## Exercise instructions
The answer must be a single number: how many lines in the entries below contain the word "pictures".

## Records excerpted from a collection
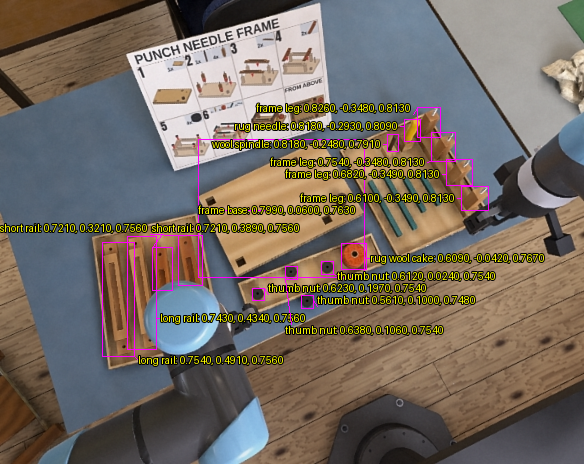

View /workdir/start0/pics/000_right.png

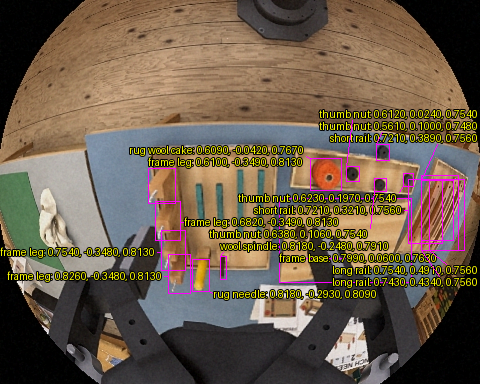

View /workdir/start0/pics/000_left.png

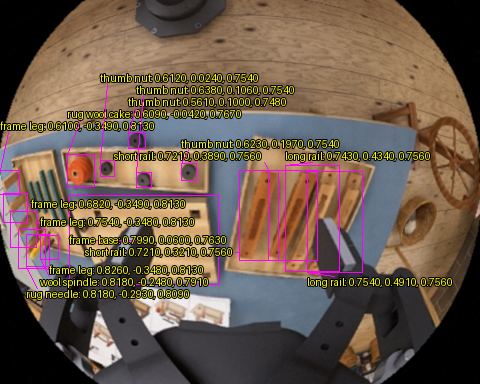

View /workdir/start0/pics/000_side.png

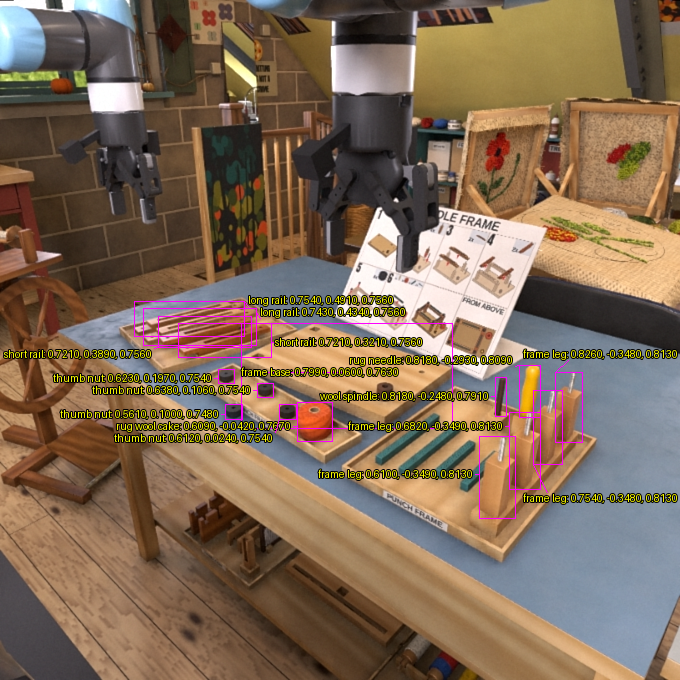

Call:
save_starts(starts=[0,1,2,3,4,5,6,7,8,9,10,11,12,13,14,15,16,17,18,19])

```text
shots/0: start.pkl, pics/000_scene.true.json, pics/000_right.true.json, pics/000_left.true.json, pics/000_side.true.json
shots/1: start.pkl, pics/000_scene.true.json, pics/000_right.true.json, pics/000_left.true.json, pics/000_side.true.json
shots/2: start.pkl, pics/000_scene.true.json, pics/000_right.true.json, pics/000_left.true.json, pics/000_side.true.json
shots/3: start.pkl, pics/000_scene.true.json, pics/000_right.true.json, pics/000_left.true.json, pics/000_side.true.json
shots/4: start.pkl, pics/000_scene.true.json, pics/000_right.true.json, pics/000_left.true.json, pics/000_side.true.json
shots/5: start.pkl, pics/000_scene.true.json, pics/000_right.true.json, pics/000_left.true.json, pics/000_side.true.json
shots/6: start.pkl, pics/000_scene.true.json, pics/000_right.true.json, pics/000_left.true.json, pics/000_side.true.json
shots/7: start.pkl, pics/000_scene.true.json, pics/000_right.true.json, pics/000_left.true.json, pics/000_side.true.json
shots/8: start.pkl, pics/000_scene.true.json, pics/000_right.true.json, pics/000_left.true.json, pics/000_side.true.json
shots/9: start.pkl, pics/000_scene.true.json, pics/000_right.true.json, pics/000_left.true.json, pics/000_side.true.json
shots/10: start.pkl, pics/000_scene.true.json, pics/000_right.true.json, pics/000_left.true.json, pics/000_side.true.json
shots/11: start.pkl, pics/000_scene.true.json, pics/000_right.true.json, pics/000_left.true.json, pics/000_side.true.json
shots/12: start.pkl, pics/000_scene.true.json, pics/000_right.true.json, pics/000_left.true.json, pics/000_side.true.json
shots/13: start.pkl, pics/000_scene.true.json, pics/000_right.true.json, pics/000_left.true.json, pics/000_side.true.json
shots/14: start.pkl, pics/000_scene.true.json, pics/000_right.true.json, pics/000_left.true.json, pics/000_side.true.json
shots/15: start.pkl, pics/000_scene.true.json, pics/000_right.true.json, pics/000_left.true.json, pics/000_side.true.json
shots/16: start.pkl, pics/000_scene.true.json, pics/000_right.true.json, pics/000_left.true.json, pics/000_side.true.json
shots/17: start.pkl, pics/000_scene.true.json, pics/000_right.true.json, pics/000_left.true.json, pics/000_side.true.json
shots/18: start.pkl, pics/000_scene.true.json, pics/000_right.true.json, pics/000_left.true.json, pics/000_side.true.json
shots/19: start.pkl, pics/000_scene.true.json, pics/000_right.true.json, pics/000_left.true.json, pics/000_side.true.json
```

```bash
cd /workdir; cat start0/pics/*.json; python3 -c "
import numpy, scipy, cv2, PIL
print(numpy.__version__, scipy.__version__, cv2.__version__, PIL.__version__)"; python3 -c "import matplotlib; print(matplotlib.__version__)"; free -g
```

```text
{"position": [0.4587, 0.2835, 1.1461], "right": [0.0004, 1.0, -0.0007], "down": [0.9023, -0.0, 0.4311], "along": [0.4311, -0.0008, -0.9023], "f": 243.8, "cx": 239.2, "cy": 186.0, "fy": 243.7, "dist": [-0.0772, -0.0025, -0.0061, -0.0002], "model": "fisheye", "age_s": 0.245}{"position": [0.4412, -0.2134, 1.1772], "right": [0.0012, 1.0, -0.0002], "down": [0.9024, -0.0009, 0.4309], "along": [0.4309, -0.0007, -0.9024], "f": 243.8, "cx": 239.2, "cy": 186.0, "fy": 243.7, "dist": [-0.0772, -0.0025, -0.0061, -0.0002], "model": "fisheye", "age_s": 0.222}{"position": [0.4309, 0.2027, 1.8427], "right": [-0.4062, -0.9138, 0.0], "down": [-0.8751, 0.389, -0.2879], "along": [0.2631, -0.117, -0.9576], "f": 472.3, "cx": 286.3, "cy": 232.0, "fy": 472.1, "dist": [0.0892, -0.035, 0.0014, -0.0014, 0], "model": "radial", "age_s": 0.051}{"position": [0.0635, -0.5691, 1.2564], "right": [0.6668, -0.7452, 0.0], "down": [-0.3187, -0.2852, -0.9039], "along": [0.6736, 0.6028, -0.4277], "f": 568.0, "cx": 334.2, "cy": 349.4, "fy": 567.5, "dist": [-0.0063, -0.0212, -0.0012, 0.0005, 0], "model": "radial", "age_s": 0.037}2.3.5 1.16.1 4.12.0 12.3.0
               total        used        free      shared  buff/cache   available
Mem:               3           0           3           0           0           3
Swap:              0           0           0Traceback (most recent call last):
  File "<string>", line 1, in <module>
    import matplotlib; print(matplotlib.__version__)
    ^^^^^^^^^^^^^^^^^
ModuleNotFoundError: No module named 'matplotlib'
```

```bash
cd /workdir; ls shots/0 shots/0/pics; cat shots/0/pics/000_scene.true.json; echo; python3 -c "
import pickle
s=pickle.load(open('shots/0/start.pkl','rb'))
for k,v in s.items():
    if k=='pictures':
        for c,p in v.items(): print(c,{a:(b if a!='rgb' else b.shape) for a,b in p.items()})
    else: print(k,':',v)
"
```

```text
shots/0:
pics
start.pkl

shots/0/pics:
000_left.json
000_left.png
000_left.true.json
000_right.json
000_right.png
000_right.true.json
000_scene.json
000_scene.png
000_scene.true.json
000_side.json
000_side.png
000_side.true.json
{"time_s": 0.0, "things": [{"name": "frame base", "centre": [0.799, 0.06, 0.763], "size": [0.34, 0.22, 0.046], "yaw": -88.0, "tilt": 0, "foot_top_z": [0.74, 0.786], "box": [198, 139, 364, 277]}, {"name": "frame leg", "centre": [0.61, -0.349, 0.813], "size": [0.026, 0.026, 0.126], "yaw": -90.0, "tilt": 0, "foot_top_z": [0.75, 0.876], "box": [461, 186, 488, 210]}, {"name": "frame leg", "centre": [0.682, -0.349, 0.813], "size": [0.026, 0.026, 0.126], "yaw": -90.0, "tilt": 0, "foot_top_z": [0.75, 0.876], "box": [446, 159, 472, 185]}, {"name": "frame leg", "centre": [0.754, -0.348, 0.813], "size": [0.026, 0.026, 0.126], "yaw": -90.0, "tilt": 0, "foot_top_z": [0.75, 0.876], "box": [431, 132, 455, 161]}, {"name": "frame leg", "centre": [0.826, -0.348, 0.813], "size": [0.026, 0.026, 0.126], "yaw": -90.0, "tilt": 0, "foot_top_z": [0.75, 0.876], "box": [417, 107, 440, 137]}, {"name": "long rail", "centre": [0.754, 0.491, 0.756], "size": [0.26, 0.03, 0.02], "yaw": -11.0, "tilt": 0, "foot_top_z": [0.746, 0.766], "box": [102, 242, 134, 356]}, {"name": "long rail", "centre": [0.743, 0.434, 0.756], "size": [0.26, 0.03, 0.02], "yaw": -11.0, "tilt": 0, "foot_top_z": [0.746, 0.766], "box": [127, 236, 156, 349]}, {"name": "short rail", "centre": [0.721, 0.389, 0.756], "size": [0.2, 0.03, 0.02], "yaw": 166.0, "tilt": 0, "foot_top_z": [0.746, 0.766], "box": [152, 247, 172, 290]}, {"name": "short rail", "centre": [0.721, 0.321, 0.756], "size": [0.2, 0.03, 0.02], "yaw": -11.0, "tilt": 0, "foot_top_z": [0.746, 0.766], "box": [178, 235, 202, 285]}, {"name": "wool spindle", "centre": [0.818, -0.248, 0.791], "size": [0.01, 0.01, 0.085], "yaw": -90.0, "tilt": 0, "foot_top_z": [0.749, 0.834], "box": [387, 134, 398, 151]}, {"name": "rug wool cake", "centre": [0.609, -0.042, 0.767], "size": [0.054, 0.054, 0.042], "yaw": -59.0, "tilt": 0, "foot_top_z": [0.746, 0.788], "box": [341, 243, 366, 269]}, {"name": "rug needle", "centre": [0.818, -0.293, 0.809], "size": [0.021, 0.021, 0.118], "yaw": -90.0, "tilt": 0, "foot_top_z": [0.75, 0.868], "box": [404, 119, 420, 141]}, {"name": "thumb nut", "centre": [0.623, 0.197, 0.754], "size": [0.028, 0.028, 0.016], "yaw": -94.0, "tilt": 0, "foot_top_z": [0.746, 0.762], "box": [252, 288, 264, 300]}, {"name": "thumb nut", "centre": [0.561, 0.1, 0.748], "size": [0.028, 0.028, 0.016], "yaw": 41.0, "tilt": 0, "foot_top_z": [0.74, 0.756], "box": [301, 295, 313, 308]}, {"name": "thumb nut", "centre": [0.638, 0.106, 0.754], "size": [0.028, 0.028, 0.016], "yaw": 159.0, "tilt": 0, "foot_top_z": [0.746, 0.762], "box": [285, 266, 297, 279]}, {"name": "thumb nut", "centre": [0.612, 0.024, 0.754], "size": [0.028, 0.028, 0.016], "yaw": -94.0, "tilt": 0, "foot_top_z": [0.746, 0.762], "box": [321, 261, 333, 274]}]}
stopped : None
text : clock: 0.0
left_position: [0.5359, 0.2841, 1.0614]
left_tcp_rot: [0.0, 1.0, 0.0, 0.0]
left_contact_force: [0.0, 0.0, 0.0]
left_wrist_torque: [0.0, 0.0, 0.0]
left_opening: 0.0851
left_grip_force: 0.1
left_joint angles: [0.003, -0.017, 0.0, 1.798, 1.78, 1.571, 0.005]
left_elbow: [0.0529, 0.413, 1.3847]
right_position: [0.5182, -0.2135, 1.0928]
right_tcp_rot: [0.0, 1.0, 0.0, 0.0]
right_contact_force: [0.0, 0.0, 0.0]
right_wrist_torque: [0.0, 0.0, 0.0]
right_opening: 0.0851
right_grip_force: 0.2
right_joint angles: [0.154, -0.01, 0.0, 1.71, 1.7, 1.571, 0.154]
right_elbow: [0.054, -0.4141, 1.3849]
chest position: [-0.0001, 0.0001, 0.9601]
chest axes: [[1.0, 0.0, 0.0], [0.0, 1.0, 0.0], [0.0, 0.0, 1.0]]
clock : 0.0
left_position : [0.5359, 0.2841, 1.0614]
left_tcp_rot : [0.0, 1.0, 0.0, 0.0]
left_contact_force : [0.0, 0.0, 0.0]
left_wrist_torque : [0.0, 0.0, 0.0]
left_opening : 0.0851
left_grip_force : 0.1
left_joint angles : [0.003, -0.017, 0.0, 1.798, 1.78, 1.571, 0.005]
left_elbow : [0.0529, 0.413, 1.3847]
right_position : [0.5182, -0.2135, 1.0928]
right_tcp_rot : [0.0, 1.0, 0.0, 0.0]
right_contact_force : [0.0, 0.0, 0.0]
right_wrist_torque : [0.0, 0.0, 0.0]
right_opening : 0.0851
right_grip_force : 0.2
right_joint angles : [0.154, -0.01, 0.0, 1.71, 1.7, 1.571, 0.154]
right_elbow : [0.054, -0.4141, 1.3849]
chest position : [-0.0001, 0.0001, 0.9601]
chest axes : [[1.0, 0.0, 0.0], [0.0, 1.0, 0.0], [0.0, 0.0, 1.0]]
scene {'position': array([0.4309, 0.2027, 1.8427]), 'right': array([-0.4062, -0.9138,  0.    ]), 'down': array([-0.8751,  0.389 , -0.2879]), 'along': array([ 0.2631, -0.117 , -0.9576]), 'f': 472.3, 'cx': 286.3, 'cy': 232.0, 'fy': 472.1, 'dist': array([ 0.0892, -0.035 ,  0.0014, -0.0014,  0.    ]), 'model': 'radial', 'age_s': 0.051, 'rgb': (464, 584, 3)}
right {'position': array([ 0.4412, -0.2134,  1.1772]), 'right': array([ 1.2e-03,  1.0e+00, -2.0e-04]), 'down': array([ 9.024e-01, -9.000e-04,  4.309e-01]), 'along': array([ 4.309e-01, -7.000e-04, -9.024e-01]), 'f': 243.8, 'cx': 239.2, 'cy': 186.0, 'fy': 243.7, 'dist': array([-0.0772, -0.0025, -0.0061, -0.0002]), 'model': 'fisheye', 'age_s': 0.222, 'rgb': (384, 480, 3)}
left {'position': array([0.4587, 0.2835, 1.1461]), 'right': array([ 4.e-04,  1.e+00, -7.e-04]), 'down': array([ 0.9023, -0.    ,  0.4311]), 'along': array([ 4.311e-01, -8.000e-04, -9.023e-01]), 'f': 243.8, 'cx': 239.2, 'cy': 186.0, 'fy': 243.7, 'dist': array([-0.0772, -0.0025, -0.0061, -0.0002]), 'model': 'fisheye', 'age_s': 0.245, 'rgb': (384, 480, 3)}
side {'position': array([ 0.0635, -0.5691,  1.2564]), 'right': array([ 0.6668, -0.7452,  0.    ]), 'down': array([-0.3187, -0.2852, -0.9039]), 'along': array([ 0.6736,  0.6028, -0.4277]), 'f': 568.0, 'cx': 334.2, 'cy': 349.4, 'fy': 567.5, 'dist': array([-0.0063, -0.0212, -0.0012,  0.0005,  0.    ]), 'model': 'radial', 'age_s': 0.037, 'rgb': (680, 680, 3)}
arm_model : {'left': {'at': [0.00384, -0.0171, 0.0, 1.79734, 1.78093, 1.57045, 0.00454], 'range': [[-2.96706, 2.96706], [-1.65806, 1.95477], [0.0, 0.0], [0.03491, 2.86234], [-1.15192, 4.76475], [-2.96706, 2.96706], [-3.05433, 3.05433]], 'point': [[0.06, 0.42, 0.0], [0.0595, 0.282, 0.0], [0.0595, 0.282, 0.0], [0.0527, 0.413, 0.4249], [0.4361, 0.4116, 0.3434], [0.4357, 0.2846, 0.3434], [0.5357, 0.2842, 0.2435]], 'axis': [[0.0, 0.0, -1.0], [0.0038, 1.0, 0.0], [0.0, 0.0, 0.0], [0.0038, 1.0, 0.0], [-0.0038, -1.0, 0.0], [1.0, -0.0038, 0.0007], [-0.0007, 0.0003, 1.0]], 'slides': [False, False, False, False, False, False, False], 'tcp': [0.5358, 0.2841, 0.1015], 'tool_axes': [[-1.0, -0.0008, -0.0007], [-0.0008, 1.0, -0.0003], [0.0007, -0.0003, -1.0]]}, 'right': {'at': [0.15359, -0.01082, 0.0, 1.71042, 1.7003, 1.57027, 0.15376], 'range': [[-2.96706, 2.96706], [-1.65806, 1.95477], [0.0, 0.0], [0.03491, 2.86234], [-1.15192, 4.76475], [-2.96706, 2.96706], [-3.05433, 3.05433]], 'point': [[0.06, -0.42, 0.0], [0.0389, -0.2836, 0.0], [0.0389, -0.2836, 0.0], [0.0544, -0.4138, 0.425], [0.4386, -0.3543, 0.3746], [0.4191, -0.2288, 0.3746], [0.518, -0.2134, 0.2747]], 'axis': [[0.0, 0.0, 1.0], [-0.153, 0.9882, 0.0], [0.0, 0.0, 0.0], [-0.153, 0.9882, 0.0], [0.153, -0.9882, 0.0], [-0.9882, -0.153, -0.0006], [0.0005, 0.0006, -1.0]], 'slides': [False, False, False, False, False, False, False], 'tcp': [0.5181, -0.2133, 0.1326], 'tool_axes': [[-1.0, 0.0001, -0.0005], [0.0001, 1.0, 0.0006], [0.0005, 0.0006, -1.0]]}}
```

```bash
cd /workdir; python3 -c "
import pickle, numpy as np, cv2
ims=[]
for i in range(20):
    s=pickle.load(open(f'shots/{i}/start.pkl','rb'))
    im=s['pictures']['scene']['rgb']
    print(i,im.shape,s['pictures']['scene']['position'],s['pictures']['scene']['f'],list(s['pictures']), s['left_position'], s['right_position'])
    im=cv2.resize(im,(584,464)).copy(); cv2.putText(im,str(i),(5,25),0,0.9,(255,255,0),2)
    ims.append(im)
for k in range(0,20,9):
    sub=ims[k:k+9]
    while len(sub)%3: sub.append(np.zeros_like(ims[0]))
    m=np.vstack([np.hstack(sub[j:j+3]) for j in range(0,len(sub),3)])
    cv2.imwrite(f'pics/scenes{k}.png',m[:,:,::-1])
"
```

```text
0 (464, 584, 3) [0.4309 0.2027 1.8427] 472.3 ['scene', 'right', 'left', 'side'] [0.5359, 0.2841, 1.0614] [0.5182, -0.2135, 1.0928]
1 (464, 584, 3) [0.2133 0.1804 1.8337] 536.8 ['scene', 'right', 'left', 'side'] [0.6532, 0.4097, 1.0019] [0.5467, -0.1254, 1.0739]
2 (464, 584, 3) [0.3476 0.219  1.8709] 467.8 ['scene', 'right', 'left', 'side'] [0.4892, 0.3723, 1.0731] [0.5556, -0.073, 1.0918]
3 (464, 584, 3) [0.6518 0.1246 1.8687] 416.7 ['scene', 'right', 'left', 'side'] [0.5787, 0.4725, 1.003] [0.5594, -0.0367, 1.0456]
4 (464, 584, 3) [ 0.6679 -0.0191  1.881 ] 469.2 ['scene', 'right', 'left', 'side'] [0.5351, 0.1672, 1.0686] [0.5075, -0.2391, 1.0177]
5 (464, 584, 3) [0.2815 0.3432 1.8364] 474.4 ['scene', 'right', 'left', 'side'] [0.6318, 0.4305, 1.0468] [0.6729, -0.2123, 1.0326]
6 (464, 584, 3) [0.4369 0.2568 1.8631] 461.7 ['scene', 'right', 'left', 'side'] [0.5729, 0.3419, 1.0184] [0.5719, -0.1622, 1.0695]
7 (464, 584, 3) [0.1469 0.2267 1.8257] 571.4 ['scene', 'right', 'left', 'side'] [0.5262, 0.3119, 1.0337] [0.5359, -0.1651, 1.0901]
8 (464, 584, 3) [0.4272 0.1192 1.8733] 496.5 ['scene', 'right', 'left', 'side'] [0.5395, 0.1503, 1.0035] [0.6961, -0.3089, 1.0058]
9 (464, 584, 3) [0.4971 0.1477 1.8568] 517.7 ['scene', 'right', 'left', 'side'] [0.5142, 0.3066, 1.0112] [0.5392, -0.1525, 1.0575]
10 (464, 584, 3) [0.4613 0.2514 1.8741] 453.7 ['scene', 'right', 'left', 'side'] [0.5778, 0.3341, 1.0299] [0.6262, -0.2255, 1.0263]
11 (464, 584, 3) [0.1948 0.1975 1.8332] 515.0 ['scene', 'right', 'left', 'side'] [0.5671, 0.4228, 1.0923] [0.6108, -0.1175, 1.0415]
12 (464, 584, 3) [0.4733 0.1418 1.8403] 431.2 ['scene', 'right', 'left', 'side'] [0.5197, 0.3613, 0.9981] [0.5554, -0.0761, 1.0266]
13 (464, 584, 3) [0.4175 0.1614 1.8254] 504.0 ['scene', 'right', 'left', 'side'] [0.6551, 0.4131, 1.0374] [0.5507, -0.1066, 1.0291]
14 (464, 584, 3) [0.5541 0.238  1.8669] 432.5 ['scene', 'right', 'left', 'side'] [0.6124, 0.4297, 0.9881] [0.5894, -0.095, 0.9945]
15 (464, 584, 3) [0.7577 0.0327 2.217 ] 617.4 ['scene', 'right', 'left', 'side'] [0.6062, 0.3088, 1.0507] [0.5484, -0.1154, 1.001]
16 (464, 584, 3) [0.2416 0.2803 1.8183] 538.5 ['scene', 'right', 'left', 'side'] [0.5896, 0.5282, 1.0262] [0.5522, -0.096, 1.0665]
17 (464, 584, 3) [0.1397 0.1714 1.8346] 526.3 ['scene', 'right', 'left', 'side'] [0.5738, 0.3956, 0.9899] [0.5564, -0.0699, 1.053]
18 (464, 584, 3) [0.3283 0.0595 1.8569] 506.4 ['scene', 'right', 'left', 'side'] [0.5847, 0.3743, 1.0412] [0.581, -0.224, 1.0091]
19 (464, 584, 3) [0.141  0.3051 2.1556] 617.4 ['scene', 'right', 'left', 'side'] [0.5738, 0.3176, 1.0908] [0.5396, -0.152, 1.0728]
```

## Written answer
3